Posted August 13th, 2007 by
rybolov
I’ve been sitting in some vendor presentations lately–I think they invite me along so I can be the resident curmudgeon–and I’m starting to get a good feel for what both the government and myself want in a product.
I want to know how a tool fits into my IA framework. That framework for me is NIST SP 800-53. One side effect of 800-53 is that I can’t justify a product “just because”–I have to state how this tool or service will help me attain “compliance” with the minimum baseline of security controls. It’s not enough anymore to just say “hey, our product helps you with SP 800-53 controls, have some magic FISMA Fairy Dust“.
Advice for vendors: take the day of effort to provide a traceability matrix for me. What I have is a Plan of Actions and Milestones (POA&M) that requires me to implement the following controls:
- AC-11 Session Lock
- AC-12 Session Termination
Now what I want is for your product to say the following:
- AC-11: Our product locks out users after 15 minutes of activity on their Frobulator workstation.
- AC-12: Our product terminates users after 25 minutes of activity on their Frobulator workstation.

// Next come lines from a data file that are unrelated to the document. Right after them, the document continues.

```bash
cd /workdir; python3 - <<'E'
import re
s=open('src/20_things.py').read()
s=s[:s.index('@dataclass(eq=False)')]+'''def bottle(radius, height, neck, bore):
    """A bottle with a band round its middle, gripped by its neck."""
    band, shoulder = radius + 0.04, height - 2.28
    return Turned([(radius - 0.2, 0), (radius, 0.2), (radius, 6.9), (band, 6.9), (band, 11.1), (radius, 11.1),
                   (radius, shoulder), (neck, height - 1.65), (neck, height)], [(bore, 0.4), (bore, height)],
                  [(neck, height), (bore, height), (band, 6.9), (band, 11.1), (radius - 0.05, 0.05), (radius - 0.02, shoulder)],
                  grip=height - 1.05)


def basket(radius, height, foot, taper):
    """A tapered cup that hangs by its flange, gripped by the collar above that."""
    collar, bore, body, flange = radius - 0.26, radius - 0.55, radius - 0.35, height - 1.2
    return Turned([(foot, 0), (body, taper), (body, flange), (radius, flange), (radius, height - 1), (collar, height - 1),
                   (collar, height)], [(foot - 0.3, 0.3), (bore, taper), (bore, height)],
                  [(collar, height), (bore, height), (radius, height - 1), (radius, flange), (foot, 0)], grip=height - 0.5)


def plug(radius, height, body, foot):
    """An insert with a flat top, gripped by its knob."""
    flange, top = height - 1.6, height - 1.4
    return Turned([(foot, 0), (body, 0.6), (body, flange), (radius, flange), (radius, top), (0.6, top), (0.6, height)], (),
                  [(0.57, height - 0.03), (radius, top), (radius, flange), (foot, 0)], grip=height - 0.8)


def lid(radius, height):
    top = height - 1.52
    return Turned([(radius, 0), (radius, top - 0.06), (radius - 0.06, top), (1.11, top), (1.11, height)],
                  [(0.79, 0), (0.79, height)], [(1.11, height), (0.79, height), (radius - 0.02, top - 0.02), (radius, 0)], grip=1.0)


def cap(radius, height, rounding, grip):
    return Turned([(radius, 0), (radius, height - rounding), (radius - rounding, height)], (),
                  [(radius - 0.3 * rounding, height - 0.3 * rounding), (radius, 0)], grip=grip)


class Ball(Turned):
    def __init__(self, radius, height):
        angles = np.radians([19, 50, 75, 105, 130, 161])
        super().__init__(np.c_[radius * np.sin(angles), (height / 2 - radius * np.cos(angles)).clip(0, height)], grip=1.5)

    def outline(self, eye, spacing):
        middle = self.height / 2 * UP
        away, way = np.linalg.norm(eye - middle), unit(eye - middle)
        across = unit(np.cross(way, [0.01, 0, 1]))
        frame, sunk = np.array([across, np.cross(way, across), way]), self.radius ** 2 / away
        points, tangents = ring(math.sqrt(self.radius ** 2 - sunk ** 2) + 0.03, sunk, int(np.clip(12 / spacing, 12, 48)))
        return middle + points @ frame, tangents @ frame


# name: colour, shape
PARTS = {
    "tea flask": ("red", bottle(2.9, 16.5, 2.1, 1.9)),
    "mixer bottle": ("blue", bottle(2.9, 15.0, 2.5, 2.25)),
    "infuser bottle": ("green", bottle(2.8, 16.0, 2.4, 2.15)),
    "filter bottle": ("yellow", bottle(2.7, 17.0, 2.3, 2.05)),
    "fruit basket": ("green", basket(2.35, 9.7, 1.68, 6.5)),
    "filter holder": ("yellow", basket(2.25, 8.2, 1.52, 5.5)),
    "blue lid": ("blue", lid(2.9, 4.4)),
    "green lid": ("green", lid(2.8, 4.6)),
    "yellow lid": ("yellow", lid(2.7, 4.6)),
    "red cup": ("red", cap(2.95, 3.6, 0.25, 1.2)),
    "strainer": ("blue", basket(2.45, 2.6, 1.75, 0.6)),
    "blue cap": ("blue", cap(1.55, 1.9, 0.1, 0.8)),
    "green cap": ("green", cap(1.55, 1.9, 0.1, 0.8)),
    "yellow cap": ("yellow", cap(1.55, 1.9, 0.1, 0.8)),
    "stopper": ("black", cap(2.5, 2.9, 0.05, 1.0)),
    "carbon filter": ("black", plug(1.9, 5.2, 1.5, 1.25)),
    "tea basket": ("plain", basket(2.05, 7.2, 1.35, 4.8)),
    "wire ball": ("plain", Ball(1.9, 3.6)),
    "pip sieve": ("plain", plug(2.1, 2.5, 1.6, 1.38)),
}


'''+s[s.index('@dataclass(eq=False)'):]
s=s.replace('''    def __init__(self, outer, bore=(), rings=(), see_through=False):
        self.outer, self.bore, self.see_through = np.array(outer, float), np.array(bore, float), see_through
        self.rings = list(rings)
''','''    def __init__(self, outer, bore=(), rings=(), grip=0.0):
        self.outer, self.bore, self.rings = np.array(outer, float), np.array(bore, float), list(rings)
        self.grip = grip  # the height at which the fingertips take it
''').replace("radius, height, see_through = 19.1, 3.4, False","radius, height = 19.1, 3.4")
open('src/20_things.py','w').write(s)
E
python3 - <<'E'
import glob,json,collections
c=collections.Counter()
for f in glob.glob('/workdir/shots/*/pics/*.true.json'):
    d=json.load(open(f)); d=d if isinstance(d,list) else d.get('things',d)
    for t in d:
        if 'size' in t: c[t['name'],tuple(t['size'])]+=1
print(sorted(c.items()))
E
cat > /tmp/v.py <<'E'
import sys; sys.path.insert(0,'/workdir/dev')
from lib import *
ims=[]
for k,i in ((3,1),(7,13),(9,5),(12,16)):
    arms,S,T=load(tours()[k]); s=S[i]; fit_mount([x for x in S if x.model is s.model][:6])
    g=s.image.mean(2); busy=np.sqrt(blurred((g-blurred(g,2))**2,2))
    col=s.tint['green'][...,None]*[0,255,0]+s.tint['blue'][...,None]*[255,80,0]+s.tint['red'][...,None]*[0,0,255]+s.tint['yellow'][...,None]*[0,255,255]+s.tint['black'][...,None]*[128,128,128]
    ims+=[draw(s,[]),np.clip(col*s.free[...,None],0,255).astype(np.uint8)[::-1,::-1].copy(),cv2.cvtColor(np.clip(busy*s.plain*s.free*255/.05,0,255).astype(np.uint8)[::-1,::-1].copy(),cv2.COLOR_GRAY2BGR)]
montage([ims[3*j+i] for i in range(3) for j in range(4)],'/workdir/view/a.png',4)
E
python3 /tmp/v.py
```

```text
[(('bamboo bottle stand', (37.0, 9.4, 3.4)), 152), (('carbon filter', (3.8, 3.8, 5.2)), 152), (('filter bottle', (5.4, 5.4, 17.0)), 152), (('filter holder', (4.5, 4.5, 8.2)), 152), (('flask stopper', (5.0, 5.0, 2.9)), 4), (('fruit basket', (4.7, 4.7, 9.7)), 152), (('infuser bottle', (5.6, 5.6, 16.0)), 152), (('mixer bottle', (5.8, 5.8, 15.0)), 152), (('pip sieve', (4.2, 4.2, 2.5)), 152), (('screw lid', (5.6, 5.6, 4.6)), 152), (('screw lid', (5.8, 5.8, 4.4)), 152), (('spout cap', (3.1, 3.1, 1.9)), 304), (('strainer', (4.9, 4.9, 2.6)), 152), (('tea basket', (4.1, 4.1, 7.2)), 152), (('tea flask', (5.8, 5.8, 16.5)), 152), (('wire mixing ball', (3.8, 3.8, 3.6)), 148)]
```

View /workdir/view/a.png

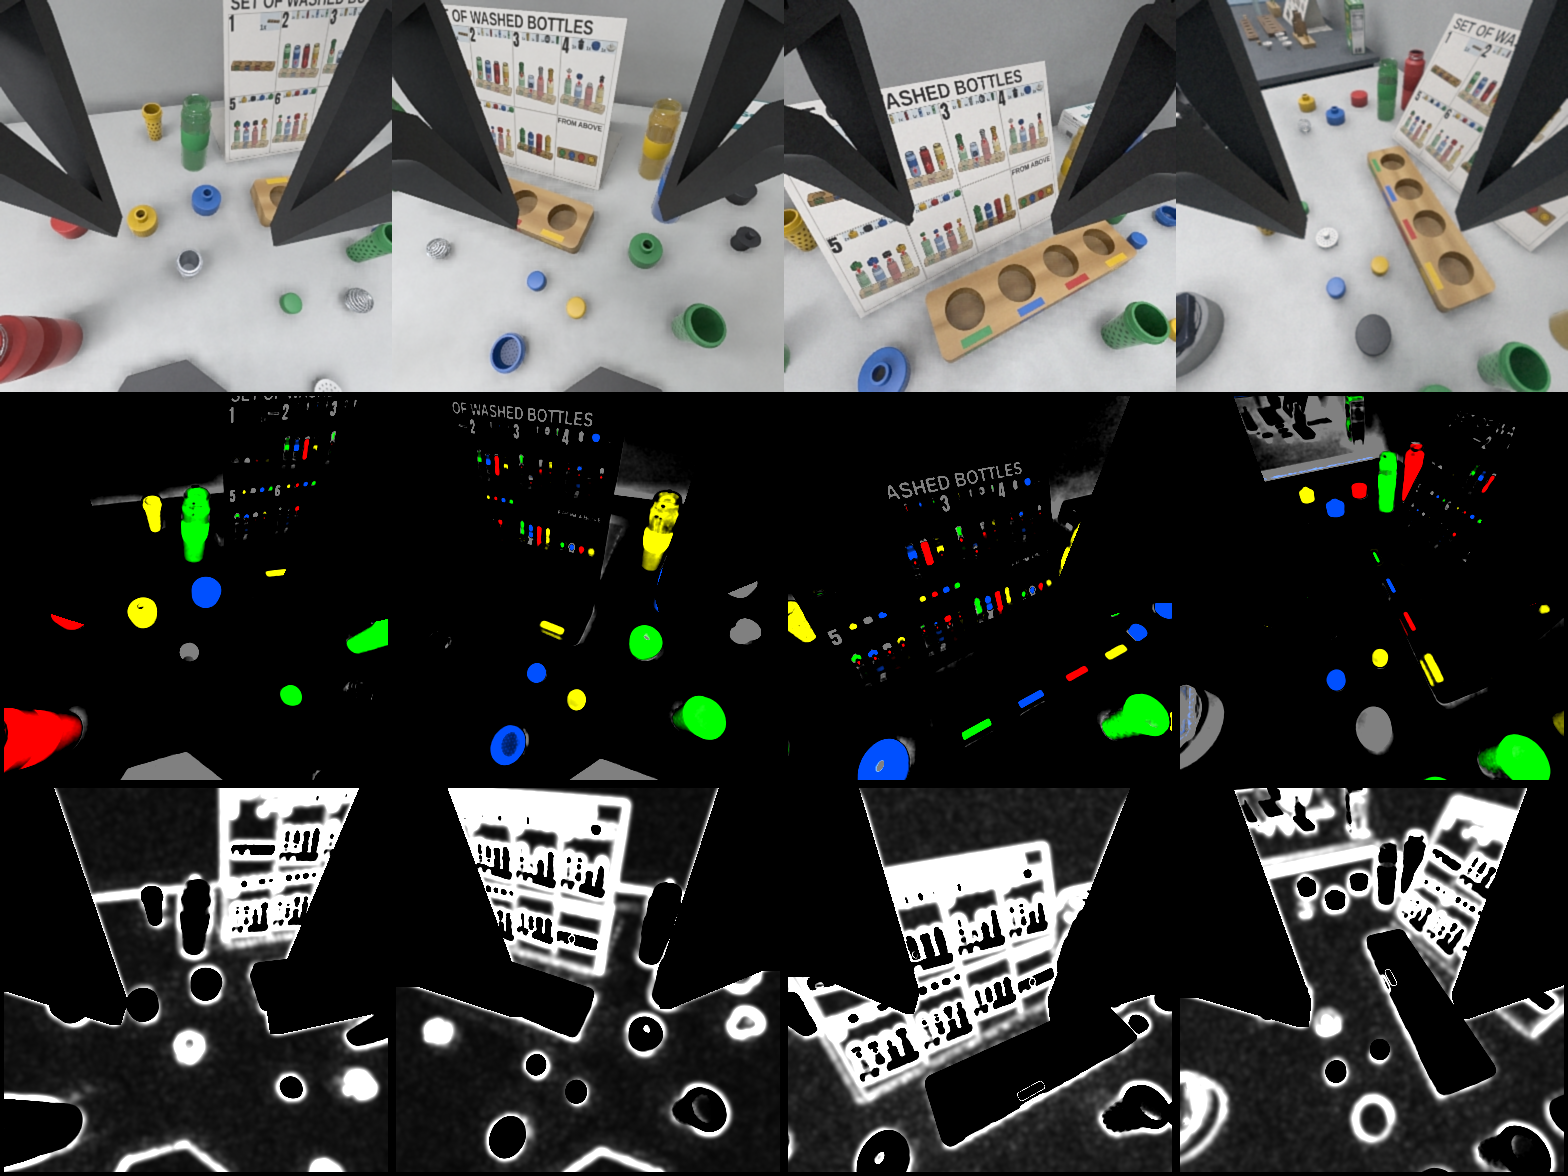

If your product doesn’t do a control, don’t mention it. But by all means get somebody who routinely works with the catalog of controls to determine if you meet the control objective: there’s nothing I hate more than trying to understand how somebody stretched their interpretation of control objectives that I now have to turn around and rationalize to an auditor. It’s OK if your product doesn’t do everything as long as it does the right things.
Now the reason I bring all this up is that I, too, am a vendor–a services/outsourcing vendor. I’m taking the time this week to do my own traceability matrix that says something like this:
- For the Basic Hosting Service, these are the controls that you get (mostly Physical and Environmental Protection (PE) and Media Protection (MP) )
- For the IDS Monitoring and Management Service, these are the controls that you get (mostly Audit (AU) controls with a smattering of Incident Response (IR) controls)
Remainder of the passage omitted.